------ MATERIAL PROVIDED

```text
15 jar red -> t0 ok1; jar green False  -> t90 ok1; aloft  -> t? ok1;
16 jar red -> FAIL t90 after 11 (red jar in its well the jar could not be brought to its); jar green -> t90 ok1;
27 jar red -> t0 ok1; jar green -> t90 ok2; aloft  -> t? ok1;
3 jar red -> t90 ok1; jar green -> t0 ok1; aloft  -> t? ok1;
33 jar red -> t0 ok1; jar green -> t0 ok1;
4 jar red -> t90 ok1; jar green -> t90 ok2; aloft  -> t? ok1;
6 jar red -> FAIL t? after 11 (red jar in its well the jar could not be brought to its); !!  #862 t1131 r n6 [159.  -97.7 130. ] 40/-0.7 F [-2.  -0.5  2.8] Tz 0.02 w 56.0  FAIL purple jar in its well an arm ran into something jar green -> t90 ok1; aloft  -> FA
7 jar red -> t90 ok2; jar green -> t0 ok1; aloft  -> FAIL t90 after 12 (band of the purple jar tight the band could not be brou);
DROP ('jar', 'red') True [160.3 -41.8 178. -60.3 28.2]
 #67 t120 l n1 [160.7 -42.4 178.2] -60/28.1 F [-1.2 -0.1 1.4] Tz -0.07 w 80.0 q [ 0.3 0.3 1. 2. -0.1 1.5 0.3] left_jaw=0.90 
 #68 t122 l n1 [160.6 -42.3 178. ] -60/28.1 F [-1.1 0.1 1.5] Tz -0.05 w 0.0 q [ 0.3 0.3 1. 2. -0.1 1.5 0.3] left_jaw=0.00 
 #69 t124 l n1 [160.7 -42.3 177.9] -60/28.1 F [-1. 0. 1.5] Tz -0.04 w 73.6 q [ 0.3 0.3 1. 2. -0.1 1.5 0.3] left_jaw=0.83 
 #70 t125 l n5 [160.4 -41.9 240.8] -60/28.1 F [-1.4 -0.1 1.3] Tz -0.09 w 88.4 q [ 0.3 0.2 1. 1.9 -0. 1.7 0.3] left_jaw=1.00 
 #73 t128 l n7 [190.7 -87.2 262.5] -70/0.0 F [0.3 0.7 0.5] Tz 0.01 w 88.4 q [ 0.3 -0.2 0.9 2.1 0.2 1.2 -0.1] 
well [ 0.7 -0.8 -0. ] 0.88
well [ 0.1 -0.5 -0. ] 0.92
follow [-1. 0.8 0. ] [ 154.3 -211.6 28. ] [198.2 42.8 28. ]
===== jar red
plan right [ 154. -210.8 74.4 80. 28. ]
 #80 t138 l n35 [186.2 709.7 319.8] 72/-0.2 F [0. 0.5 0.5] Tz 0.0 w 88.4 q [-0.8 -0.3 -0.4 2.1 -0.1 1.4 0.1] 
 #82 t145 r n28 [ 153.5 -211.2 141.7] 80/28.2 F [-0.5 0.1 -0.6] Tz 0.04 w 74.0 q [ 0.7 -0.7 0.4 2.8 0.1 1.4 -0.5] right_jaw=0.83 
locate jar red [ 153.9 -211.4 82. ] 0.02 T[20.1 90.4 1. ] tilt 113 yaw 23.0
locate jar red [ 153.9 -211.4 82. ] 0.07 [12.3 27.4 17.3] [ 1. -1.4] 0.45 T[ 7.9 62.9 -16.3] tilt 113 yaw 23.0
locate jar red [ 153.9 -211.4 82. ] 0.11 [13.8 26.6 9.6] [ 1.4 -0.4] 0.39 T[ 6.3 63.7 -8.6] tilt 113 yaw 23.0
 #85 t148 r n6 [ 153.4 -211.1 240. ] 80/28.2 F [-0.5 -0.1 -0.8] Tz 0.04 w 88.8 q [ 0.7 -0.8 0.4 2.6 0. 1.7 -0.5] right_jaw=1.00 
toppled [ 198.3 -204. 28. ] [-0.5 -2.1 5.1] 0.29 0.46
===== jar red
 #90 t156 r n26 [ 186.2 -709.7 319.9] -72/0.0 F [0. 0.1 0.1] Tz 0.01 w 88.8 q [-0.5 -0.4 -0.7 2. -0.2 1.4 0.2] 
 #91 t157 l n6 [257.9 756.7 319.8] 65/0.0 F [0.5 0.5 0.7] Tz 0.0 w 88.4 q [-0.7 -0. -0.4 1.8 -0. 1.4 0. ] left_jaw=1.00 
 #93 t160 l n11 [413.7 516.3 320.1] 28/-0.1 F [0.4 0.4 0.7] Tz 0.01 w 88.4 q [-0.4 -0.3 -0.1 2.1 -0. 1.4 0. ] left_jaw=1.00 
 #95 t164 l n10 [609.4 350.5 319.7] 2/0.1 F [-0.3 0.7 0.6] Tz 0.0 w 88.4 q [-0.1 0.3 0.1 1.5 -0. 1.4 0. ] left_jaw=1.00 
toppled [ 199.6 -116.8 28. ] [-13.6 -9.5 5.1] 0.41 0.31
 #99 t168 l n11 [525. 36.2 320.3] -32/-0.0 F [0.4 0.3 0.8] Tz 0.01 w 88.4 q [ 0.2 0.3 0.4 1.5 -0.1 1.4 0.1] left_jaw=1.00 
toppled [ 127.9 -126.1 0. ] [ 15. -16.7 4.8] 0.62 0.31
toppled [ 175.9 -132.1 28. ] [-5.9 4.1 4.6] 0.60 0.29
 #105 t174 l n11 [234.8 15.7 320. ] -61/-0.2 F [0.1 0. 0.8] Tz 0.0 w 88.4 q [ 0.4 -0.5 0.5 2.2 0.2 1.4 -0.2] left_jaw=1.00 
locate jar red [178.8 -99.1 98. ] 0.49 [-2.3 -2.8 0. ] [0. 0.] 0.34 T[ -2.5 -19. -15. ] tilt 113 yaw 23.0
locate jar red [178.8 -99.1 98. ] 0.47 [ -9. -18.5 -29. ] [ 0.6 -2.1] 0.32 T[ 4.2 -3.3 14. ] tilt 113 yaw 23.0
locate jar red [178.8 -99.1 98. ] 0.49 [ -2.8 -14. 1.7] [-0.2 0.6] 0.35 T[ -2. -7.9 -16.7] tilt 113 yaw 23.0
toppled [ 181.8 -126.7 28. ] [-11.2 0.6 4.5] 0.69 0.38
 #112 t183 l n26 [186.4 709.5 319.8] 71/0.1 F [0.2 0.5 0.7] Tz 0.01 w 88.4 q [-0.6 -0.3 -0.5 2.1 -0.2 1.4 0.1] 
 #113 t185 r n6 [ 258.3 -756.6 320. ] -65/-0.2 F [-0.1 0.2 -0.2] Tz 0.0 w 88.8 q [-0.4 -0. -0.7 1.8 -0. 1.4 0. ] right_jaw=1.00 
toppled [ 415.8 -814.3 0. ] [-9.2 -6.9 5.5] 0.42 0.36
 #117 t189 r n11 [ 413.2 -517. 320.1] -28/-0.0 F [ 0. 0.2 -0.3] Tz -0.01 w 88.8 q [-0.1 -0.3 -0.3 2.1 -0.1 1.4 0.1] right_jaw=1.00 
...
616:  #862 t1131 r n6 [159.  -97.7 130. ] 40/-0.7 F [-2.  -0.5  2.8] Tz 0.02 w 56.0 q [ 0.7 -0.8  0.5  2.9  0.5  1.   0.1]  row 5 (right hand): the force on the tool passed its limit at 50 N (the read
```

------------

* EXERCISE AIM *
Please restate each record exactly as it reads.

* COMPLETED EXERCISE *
```text
15 jar red -> t0 ok1; jar green False  -> t90 ok1; aloft  -> t? ok1;
16 jar red -> FAIL t90 after 11 (red jar in its well the jar could not be brought to its); jar green -> t90 ok1;
27 jar red -> t0 ok1; jar green -> t90 ok2; aloft  -> t? ok1;
3 jar red -> t90 ok1; jar green -> t0 ok1; aloft  -> t? ok1;
33 jar red -> t0 ok1; jar green -> t0 ok1;
4 jar red -> t90 ok1; jar green -> t90 ok2; aloft  -> t? ok1;
6 jar red -> FAIL t? after 11 (red jar in its well the jar could not be brought to its); !!  #862 t1131 r n6 [159.  -97.7 130. ] 40/-0.7 F [-2.  -0.5  2.8] Tz 0.02 w 56.0  FAIL purple jar in its well an arm ran into something jar green -> t90 ok1; aloft  -> FA
7 jar red -> t90 ok2; jar green -> t0 ok1; aloft  -> FAIL t90 after 12 (band of the purple jar tight the band could not be brou);
DROP ('jar', 'red') True [160.3 -41.8 178. -60.3 28.2]
 #67 t120 l n1 [160.7 -42.4 178.2] -60/28.1 F [-1.2 -0.1 1.4] Tz -0.07 w 80.0 q [ 0.3 0.3 1. 2. -0.1 1.5 0.3] left_jaw=0.90 
 #68 t122 l n1 [160.6 -42.3 178. ] -60/28.1 F [-1.1 0.1 1.5] Tz -0.05 w 0.0 q [ 0.3 0.3 1. 2. -0.1 1.5 0.3] left_jaw=0.00 
 #69 t124 l n1 [160.7 -42.3 177.9] -60/28.1 F [-1. 0. 1.5] Tz -0.04 w 73.6 q [ 0.3 0.3 1. 2. -0.1 1.5 0.3] left_jaw=0.83 
 #70 t125 l n5 [160.4 -41.9 240.8] -60/28.1 F [-1.4 -0.1 1.3] Tz -0.09 w 88.4 q [ 0.3 0.2 1. 1.9 -0. 1.7 0.3] left_jaw=1.00 
 #73 t128 l n7 [190.7 -87.2 262.5] -70/0.0 F [0.3 0.7 0.5] Tz 0.01 w 88.4 q [ 0.3 -0.2 0.9 2.1 0.2 1.2 -0.1] 
well [ 0.7 -0.8 -0. ] 0.88
well [ 0.1 -0.5 -0. ] 0.92
follow [-1. 0.8 0. ] [ 154.3 -211.6 28. ] [198.2 42.8 28. ]
===== jar red
plan right [ 154. -210.8 74.4 80. 28. ]
 #80 t138 l n35 [186.2 709.7 319.8] 72/-0.2 F [0. 0.5 0.5] Tz 0.0 w 88.4 q [-0.8 -0.3 -0.4 2.1 -0.1 1.4 0.1] 
 #82 t145 r n28 [ 153.5 -211.2 141.7] 80/28.2 F [-0.5 0.1 -0.6] Tz 0.04 w 74.0 q [ 0.7 -0.7 0.4 2.8 0.1 1.4 -0.5] right_jaw=0.83 
locate jar red [ 153.9 -211.4 82. ] 0.02 T[20.1 90.4 1. ] tilt 113 yaw 23.0
locate jar red [ 153.9 -211.4 82. ] 0.07 [12.3 27.4 17.3] [ 1. -1.4] 0.45 T[ 7.9 62.9 -16.3] tilt 113 yaw 23.0
locate jar red [ 153.9 -211.4 82. ] 0.11 [13.8 26.6 9.6] [ 1.4 -0.4] 0.39 T[ 6.3 63.7 -8.6] tilt 113 yaw 23.0
 #85 t148 r n6 [ 153.4 -211.1 240. ] 80/28.2 F [-0.5 -0.1 -0.8] Tz 0.04 w 88.8 q [ 0.7 -0.8 0.4 2.6 0. 1.7 -0.5] right_jaw=1.00 
toppled [ 198.3 -204. 28. ] [-0.5 -2.1 5.1] 0.29 0.46
===== jar red
 #90 t156 r n26 [ 186.2 -709.7 319.9] -72/0.0 F [0. 0.1 0.1] Tz 0.01 w 88.8 q [-0.5 -0.4 -0.7 2. -0.2 1.4 0.2] 
 #91 t157 l n6 [257.9 756.7 319.8] 65/0.0 F [0.5 0.5 0.7] Tz 0.0 w 88.4 q [-0.7 -0. -0.4 1.8 -0. 1.4 0. ] left_jaw=1.00 
 #93 t160 l n11 [413.7 516.3 320.1] 28/-0.1 F [0.4 0.4 0.7] Tz 0.01 w 88.4 q [-0.4 -0.3 -0.1 2.1 -0. 1.4 0. ] left_jaw=1.00 
 #95 t164 l n10 [609.4 350.5 319.7] 2/0.1 F [-0.3 0.7 0.6] Tz 0.0 w 88.4 q [-0.1 0.3 0.1 1.5 -0. 1.4 0. ] left_jaw=1.00 
toppled [ 199.6 -116.8 28. ] [-13.6 -9.5 5.1] 0.41 0.31
 #99 t168 l n11 [525. 36.2 320.3] -32/-0.0 F [0.4 0.3 0.8] Tz 0.01 w 88.4 q [ 0.2 0.3 0.4 1.5 -0.1 1.4 0.1] left_jaw=1.00 
toppled [ 127.9 -126.1 0. ] [ 15. -16.7 4.8] 0.62 0.31
toppled [ 175.9 -132.1 28. ] [-5.9 4.1 4.6] 0.60 0.29
 #105 t174 l n11 [234.8 15.7 320. ] -61/-0.2 F [0.1 0. 0.8] Tz 0.0 w 88.4 q [ 0.4 -0.5 0.5 2.2 0.2 1.4 -0.2] left_jaw=1.00 
locate jar red [178.8 -99.1 98. ] 0.49 [-2.3 -2.8 0. ] [0. 0.] 0.34 T[ -2.5 -19. -15. ] tilt 113 yaw 23.0
locate jar red [178.8 -99.1 98. ] 0.47 [ -9. -18.5 -29. ] [ 0.6 -2.1] 0.32 T[ 4.2 -3.3 14. ] tilt 113 yaw 23.0
locate jar red [178.8 -99.1 98. ] 0.49 [ -2.8 -14. 1.7] [-0.2 0.6] 0.35 T[ -2. -7.9 -16.7] tilt 113 yaw 23.0
toppled [ 181.8 -126.7 28. ] [-11.2 0.6 4.5] 0.69 0.38
 #112 t183 l n26 [186.4 709.5 319.8] 71/0.1 F [0.2 0.5 0.7] Tz 0.01 w 88.4 q [-0.6 -0.3 -0.5 2.1 -0.2 1.4 0.1] 
 #113 t185 r n6 [ 258.3 -756.6 320. ] -65/-0.2 F [-0.1 0.2 -0.2] Tz 0.0 w 88.8 q [-0.4 -0. -0.7 1.8 -0. 1.4 0. ] right_jaw=1.00 
toppled [ 415.8 -814.3 0. ] [-9.2 -6.9 5.5] 0.42 0.36
 #117 t189 r n11 [ 413.2 -517. 320.1] -28/-0.0 F [ 0. 0.2 -0.3] Tz -0.01 w 88.8 q [-0.1 -0.3 -0.3 2.1 -0.1 1.4 0.1] right_jaw=1.00 
...
616:  #862 t1131 r n6 [159.  -97.7 130. ] 40/-0.7 F [-2.  -0.5  2.8] Tz 0.02 w 56.0 q [ 0.7 -0.8  0.5  2.9  0.5  1.   0.1]  row 5 (right hand): the force on the tool passed its limit at 50 N (the read
```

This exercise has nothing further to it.